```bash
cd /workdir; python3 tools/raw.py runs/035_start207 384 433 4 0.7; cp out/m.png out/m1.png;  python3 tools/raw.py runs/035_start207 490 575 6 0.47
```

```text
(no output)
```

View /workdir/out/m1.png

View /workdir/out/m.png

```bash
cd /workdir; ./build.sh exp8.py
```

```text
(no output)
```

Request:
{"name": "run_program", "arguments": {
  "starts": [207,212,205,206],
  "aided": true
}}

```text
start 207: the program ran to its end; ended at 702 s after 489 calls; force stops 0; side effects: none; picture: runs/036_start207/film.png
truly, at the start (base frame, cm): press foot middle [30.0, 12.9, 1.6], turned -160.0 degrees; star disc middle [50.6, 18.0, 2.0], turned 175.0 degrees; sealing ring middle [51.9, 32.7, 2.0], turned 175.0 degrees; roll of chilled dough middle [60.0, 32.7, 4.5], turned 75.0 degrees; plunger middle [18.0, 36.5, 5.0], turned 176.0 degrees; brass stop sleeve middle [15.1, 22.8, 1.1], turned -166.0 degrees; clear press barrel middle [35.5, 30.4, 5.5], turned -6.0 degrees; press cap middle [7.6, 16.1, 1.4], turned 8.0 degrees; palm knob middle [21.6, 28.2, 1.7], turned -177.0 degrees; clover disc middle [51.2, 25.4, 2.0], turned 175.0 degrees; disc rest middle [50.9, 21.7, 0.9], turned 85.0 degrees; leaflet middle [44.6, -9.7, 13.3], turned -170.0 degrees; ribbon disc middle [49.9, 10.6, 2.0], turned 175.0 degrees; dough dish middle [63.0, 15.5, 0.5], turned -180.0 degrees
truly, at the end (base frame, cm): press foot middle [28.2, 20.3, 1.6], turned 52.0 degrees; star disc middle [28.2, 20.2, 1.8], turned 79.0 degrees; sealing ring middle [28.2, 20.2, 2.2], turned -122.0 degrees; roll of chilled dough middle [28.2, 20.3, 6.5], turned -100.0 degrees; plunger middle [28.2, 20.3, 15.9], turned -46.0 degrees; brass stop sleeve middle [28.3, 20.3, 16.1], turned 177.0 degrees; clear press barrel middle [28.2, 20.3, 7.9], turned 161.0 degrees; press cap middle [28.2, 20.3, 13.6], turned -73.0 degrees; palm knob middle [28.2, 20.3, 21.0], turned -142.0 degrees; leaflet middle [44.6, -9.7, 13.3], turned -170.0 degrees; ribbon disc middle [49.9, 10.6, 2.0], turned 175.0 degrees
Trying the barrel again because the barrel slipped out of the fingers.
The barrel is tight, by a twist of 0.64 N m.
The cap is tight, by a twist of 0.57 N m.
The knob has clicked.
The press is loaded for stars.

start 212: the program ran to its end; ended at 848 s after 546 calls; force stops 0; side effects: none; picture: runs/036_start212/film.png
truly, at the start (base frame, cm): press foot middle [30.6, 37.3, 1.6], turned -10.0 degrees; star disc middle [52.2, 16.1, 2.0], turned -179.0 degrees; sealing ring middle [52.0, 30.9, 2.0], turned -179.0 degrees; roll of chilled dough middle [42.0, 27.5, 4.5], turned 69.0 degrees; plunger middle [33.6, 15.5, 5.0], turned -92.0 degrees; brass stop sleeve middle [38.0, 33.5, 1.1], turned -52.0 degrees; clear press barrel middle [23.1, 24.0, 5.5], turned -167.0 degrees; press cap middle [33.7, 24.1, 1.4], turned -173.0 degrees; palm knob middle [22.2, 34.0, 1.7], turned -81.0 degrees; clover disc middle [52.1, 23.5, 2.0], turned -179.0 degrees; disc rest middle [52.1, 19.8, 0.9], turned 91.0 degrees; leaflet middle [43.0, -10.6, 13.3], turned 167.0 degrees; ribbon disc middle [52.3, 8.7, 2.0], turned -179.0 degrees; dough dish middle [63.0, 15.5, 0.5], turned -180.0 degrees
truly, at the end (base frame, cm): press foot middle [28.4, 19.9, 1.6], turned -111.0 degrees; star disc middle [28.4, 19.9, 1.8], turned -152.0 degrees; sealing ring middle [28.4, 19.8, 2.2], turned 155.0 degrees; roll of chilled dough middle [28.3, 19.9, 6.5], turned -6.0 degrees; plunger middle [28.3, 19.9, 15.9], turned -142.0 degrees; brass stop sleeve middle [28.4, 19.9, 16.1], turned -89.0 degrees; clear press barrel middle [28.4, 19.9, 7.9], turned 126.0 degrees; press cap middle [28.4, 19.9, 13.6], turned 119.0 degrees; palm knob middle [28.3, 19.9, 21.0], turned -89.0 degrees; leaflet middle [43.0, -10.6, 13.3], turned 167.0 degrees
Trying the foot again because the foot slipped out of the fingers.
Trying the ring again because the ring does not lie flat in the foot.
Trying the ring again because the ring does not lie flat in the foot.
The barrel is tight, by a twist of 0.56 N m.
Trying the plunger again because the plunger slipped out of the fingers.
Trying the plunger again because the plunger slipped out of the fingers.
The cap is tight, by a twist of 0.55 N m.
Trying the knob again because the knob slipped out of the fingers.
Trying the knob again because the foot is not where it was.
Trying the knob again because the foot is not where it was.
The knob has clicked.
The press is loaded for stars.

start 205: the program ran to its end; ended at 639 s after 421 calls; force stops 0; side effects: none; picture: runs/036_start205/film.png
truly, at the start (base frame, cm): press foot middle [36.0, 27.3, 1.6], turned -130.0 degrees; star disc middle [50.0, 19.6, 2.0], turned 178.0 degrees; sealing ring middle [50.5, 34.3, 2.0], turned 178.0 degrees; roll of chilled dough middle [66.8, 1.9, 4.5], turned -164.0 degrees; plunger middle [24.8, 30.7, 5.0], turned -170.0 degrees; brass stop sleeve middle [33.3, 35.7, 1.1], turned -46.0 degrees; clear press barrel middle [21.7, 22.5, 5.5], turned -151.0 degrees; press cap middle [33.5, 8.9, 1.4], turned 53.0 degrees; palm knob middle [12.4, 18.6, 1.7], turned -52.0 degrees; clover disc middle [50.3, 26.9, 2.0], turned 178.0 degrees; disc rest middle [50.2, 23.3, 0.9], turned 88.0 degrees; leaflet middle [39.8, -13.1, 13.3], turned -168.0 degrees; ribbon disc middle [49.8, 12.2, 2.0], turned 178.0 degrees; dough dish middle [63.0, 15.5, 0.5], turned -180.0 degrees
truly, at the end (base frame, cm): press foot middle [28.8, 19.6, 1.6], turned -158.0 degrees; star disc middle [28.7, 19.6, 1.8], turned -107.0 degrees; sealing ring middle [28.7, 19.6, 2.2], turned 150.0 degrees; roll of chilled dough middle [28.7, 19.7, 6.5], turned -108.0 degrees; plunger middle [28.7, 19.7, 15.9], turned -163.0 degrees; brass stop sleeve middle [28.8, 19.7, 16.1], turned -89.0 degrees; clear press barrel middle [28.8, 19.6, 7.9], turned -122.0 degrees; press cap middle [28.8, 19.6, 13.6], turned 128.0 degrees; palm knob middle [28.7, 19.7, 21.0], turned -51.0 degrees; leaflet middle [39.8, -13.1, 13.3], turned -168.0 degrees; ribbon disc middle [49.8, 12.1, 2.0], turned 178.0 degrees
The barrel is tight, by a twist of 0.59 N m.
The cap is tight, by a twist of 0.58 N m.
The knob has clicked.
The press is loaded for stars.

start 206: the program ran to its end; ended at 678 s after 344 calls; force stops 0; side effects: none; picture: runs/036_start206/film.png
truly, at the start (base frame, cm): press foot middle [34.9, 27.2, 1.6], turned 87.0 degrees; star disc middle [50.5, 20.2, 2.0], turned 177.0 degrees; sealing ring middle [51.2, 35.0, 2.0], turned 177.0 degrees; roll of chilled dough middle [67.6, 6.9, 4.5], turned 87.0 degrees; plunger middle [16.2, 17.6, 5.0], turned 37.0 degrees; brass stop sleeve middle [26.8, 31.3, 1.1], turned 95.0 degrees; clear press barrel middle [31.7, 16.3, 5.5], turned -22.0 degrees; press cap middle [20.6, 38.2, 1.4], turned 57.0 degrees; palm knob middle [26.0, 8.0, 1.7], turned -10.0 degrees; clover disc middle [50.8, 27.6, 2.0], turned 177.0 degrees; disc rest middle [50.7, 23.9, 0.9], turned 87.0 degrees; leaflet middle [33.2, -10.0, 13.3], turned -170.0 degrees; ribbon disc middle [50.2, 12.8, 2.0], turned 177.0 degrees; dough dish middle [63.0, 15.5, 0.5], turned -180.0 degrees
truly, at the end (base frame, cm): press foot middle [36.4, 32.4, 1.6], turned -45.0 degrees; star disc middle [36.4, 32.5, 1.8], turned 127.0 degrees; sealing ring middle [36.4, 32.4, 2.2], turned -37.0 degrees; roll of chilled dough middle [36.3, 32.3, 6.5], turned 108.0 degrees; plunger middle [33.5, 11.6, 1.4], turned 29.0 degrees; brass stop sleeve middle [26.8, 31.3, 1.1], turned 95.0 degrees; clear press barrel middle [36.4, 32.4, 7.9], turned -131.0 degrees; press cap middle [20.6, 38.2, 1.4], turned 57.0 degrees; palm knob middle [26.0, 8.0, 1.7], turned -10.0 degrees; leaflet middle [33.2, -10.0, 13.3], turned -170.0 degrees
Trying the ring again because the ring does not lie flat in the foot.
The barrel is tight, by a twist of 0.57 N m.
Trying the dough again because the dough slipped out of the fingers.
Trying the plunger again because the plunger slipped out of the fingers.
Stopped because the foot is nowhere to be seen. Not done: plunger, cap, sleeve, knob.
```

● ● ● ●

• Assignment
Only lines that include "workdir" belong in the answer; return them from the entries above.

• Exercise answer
cd /workdir; python3 tools/raw.py runs/035_start207 384 433 4 0.7; cp out/m.png out/m1.png;  python3 tools/raw.py runs/035_start207 490 575 6 0.47
View /workdir/out/m1.png
View /workdir/out/m.png
cd /workdir; ./build.sh exp8.py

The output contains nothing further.